The Devon Access and Referral Team (DART) is a new telephone service for booking hospital appointments. DART have been working with Care Opinion to hear how patients are finding the new system. Business Manager John Tovey discusses the impact online feedback has had
What is your role at DART?
My role is Business Manager. I am responsible for our patient/practice helpdesk team, communications between DART and patients/the NHS and also for reporting on all aspects of DART performance. I supply data out to GP practices on their usage of the DART service and I brief the DART management board on our performance.
How are you using Care Opinion?
We use it for timely feedback from patients on their experience of booking appointments through DART. DART is a new service which was set up in May 2010 and we knew that we needed some way of getting feedback quickly in order to gauge the effectiveness of our service from the patient’s perspective.
What is involved in doing this?
When a patient is referred the practices send/hand them a pre-formatted letter, which mentions feedback on Care Opinion. We deal with nearly 10,000 referrals a month so a lot of patients are seeing the details of how to feed back to us.
In reality only a small proportion choose to do so - usually it is those who have had a problem that take the time to tell us about it. This is useful in one way because it means that most of the responses are an opportunity to learn about problems. However it does mean we don’t often hear from those patients who are satisfied with the service.
How much work is it?
Most of the work involved is investigating the comments, looking for root causes and ensuring we give the patient a response which leaves them feeling we have listened and are trying to improve things for them.
What obstacles have you encountered?
One of the downsides of patients being able to comment anonymously is that we are sometimes a bit frustrated that we cannot fully investigate a comment. We do appreciate though that some patients are more comfortable with remaining anonymous.
How have you involved other staff in the department or trust?
We have kept our local PALS team and the PCT Customer Service manager up to date with the things we have done through Care Opinion. We also give feedback to the teams of people who talk to patients if we think there is something we need to change in our internal processes.
Has there been any impact for staff? How have they reacted?
We have made some changes to the way we operate the call centre as a result of feedback from patients. Early feedback identified for us that our small teams of call handlers (we have teams of 6 people who deal with calls for particular specialties) were inadvertently blocking any calls from being received to their team on some occasions. This was basically because they all made themselves unavailable at the same time to do other administrative tasks and weren’t aware that their colleagues had all done the same thing. We started getting some patients comments about being unable to get through at a particular time and this led us to make changes to the phone system to enable the teams to automatically always have someone available to take calls. The staff were happy to implement this change and to know that they could no longer inadvertently prevent patients from getting through.
Has there been any impact for patients?
We have certainly streamlined the way our phone system works as a result of feedback from patients and we know from monitoring the issues logged via Care Opinion that some of the grumbles made about the way calls were queued and answered have now disappeared.

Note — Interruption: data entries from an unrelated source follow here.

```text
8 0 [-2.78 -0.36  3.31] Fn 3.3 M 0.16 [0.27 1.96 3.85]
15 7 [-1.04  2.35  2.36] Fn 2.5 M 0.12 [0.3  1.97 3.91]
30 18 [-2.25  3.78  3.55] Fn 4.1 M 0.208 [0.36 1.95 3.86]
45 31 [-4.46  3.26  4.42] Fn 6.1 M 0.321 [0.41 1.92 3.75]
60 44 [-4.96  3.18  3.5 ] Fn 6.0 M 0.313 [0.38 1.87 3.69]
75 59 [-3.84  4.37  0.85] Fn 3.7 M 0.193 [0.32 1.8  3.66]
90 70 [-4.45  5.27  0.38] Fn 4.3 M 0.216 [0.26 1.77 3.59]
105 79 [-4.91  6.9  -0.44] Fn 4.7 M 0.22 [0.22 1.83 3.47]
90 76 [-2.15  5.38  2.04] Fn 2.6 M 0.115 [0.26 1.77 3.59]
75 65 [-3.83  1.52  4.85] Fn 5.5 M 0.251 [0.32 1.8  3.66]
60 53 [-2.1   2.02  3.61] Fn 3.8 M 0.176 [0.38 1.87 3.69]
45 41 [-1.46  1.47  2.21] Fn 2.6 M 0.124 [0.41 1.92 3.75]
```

We would like to think that this reflects the improvements we made within the first few months after DART went live. We have also been able to follow up on specific issues for some patients where they have been prepared to give us enough detail to do so.
Have you had any really critical feedback? If so, how have you handled it?
Certainly the overall flavour of the responses has been generally a bit negative. It is nice to see the odd positive one and we do circulate those around the team as it is a morale boost. If we have particular problems we have avoided discussing it directly with members of the team but rather have talked to them about the planned changes and used the feedback in general terms to reinforce why changes are necessary.
What have you learnt from using Care Opinion?
That despite thinking that you know how your processes are supposed to work, it is only when you get feedback from patients that you can find they aren’t working that way at all. Organising services in the NHS is a big and complicated task and there is always potential for things not to go to plan. You try to anticipate what is required but you really need direct feedback in order to identify and quickly fix problems.